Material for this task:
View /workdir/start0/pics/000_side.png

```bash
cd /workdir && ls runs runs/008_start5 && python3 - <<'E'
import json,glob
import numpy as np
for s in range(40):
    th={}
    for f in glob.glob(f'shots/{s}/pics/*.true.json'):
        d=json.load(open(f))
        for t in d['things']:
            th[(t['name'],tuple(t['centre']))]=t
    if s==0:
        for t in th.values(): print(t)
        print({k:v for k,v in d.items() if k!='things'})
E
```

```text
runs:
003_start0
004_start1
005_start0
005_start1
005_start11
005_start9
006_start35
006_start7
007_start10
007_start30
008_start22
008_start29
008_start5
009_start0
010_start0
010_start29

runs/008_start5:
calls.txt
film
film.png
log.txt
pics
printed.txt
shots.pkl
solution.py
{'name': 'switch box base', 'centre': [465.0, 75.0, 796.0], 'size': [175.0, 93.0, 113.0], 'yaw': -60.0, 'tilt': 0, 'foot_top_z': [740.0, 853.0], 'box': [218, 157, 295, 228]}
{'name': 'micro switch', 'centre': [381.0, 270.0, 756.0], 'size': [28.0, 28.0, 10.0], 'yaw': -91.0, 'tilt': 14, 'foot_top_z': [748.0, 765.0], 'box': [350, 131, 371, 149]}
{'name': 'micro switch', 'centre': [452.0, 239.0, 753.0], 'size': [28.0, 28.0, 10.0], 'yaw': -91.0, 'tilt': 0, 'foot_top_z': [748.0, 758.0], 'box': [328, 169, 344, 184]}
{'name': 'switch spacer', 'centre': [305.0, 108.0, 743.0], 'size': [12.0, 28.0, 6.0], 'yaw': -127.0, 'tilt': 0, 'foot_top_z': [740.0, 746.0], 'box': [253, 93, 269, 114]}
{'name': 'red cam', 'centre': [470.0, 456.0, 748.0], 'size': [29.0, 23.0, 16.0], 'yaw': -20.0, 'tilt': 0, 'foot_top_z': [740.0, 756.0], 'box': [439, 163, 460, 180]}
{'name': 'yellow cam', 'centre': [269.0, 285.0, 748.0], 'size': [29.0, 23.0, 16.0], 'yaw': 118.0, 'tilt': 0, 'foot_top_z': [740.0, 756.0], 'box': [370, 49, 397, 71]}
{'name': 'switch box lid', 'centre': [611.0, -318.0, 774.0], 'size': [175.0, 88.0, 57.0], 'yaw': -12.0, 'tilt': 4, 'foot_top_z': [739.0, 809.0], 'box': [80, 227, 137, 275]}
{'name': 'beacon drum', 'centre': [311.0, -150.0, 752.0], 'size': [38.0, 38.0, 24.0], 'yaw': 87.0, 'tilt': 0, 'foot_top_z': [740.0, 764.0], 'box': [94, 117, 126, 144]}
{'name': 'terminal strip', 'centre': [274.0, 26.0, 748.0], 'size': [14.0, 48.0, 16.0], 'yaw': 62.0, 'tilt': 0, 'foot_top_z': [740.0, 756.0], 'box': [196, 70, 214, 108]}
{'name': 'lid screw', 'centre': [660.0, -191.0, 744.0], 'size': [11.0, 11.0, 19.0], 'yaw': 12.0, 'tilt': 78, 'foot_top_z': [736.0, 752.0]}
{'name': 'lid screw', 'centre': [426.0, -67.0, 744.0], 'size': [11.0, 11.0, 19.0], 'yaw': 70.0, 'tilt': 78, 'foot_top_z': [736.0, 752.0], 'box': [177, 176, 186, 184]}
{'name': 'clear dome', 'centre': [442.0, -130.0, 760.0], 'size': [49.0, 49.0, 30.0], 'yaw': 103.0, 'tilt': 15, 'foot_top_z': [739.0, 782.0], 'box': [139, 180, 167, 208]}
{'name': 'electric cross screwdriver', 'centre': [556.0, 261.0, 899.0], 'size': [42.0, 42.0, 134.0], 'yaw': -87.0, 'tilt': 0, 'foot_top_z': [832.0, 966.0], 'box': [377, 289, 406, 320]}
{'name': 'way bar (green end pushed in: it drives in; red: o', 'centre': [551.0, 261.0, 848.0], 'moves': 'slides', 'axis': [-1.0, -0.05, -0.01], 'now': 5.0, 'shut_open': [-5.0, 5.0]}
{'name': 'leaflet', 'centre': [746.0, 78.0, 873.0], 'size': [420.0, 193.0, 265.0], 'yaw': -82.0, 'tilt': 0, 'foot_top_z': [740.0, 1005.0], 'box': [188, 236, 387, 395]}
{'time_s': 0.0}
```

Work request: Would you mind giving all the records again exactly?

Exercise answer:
View /workdir/start0/pics/000_side.png

```bash
cd /workdir && ls runs runs/008_start5 && python3 - <<'E'
import json,glob
import numpy as np
for s in range(40):
    th={}
    for f in glob.glob(f'shots/{s}/pics/*.true.json'):
        d=json.load(open(f))
        for t in d['things']:
            th[(t['name'],tuple(t['centre']))]=t
    if s==0:
        for t in th.values(): print(t)
        print({k:v for k,v in d.items() if k!='things'})
E
```

```text
runs:
003_start0
004_start1
005_start0
005_start1
005_start11
005_start9
006_start35
006_start7
007_start10
007_start30
008_start22
008_start29
008_start5
009_start0
010_start0
010_start29

runs/008_start5:
calls.txt
film
film.png
log.txt
pics
printed.txt
shots.pkl
solution.py
{'name': 'switch box base', 'centre': [465.0, 75.0, 796.0], 'size': [175.0, 93.0, 113.0], 'yaw': -60.0, 'tilt': 0, 'foot_top_z': [740.0, 853.0], 'box': [218, 157, 295, 228]}
{'name': 'micro switch', 'centre': [381.0, 270.0, 756.0], 'size': [28.0, 28.0, 10.0], 'yaw': -91.0, 'tilt': 14, 'foot_top_z': [748.0, 765.0], 'box': [350, 131, 371, 149]}
{'name': 'micro switch', 'centre': [452.0, 239.0, 753.0], 'size': [28.0, 28.0, 10.0], 'yaw': -91.0, 'tilt': 0, 'foot_top_z': [748.0, 758.0], 'box': [328, 169, 344, 184]}
{'name': 'switch spacer', 'centre': [305.0, 108.0, 743.0], 'size': [12.0, 28.0, 6.0], 'yaw': -127.0, 'tilt': 0, 'foot_top_z': [740.0, 746.0], 'box': [253, 93, 269, 114]}
{'name': 'red cam', 'centre': [470.0, 456.0, 748.0], 'size': [29.0, 23.0, 16.0], 'yaw': -20.0, 'tilt': 0, 'foot_top_z': [740.0, 756.0], 'box': [439, 163, 460, 180]}
{'name': 'yellow cam', 'centre': [269.0, 285.0, 748.0], 'size': [29.0, 23.0, 16.0], 'yaw': 118.0, 'tilt': 0, 'foot_top_z': [740.0, 756.0], 'box': [370, 49, 397, 71]}
{'name': 'switch box lid', 'centre': [611.0, -318.0, 774.0], 'size': [175.0, 88.0, 57.0], 'yaw': -12.0, 'tilt': 4, 'foot_top_z': [739.0, 809.0], 'box': [80, 227, 137, 275]}
{'name': 'beacon drum', 'centre': [311.0, -150.0, 752.0], 'size': [38.0, 38.0, 24.0], 'yaw': 87.0, 'tilt': 0, 'foot_top_z': [740.0, 764.0], 'box': [94, 117, 126, 144]}
{'name': 'terminal strip', 'centre': [274.0, 26.0, 748.0], 'size': [14.0, 48.0, 16.0], 'yaw': 62.0, 'tilt': 0, 'foot_top_z': [740.0, 756.0], 'box': [196, 70, 214, 108]}
{'name': 'lid screw', 'centre': [660.0, -191.0, 744.0], 'size': [11.0, 11.0, 19.0], 'yaw': 12.0, 'tilt': 78, 'foot_top_z': [736.0, 752.0]}
{'name': 'lid screw', 'centre': [426.0, -67.0, 744.0], 'size': [11.0, 11.0, 19.0], 'yaw': 70.0, 'tilt': 78, 'foot_top_z': [736.0, 752.0], 'box': [177, 176, 186, 184]}
{'name': 'clear dome', 'centre': [442.0, -130.0, 760.0], 'size': [49.0, 49.0, 30.0], 'yaw': 103.0, 'tilt': 15, 'foot_top_z': [739.0, 782.0], 'box': [139, 180, 167, 208]}
{'name': 'electric cross screwdriver', 'centre': [556.0, 261.0, 899.0], 'size': [42.0, 42.0, 134.0], 'yaw': -87.0, 'tilt': 0, 'foot_top_z': [832.0, 966.0], 'box': [377, 289, 406, 320]}
{'name': 'way bar (green end pushed in: it drives in; red: o', 'centre': [551.0, 261.0, 848.0], 'moves': 'slides', 'axis': [-1.0, -0.05, -0.01], 'now': 5.0, 'shut_open': [-5.0, 5.0]}
{'name': 'leaflet', 'centre': [746.0, 78.0, 873.0], 'size': [420.0, 193.0, 265.0], 'yaw': -82.0, 'tilt': 0, 'foot_top_z': [740.0, 1005.0], 'box': [188, 236, 387, 395]}
{'time_s': 0.0}
```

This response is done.